Un insieme di dati ultrasensibili ad alto rischio privacy che strutture sanitarie e socio sanitarie pubbliche e private, chiamate a diverso titolo a gestire database e dati personali, dovranno maneggiare con cura: dal fascicolo sanitario elettronico alla cartella clinica elettronica, dal dossier sanitario ai referti on line fino ai siti web dedicati, tutto richiederà la massima sorveglianza. Anche perché chi sbaglia paga: per quanti non rispetteranno gli obblighi imposti dal Regolamento Privacy sono previste sanzioni fino a 20 milioni di euro o fino al 4% del volume d’affari totale annuo.
 
“La diretta applicabilità del nuovo regolamento generale – ha spiegato Giovanni Buttarelli, Garante europeo della protezione dei dati intervenuto all’incontro –  rappresenterà un momento culminante per il legislatore, impegnato nell’esercizio di rivedere la relativa normativa ormai dal 2010. Nello stesso tempo costituirà uno snodo cruciale anche e soprattutto per gli operatori chiamati a dare una piena applicazione e senza alcuno sconto. Sarà inoltre un momento decisivo per le autorità nazionali di controllo, incaricate di assicurare e monitorare la piena implementazione di un quadro normativo denso e con una pretesa di esaustività. Lo sforzo applicativo di questa regolamentazione che interessa il settore privato come quello pubblico – ha aggiunto – è quindi indiscusso. E la sanità, proprio per la particolare sensibilità dei dati personali strutturalmente coinvolti, sarà necessariamente chiamata in causa”.
Insomma, un cambio di passo verso una nuova “cultura privacy” e un sistema che garantisca la tutela dei diritti delle persone alla riservatezza dei dati personali; soprattutto in ambito sanitario dove le esigenze di protezione sono indiscutibilmente elevate.
 
Ma l’Europa e l’Italia sono pronte ad implementare il regolamento per il prossimo 25 maggio? Come ha spiegato il Garante europeo, alcuni Paesi sono ancora “straordinariamente in ritardo”. “Avremo qualche incertezza operativa dalla mezzanotte del 24 maggio – ha sottolineato –, ma speriamo che sia colmata il più presto possibile. Solo Germania e Austria ad oggi sono già riuscite a completare il percorso di adozione di norme che permettono di far vivere il Regolamento. Altri Paesi sono in grande fermento e grosso modo circa dieci riusciranno a recepire le norme entro la data prevista, compreso il Regno Unito che pensa in termini di brexit”.

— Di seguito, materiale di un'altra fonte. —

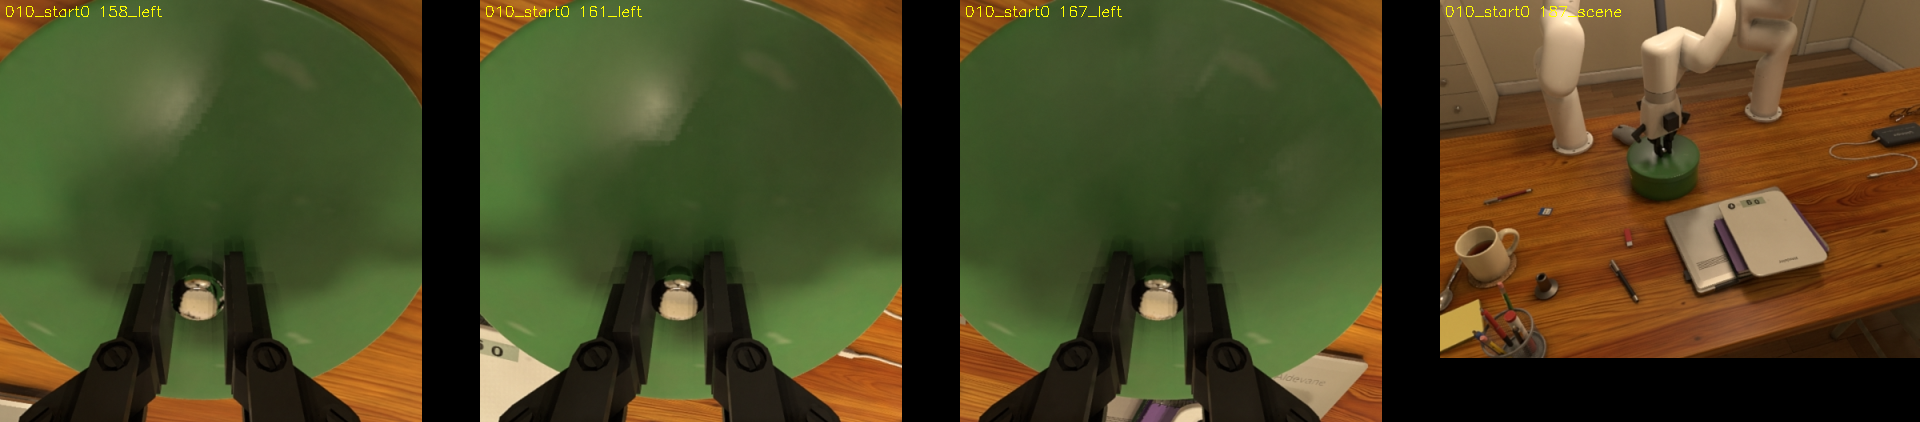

Per quanto riguarda l’Italia sta crescendo la consapevolezza di questo cambiamento. Non tutti gli operatori sono al corrente dei dettagli e delle scelte da effettuare. Fortunatamente il codice sulla Privacy adottato nel 2013 nel nostro Paese è quello che più si avvicina al nuovo Regolamento. Non sarà quindi uno shock da un punto di vista dei principi ma una rivoluzione effettiva nel modo in cui in concreto questi sono esercitati. Anche perché le sanzioni sono più elevate rispetto all’attuale.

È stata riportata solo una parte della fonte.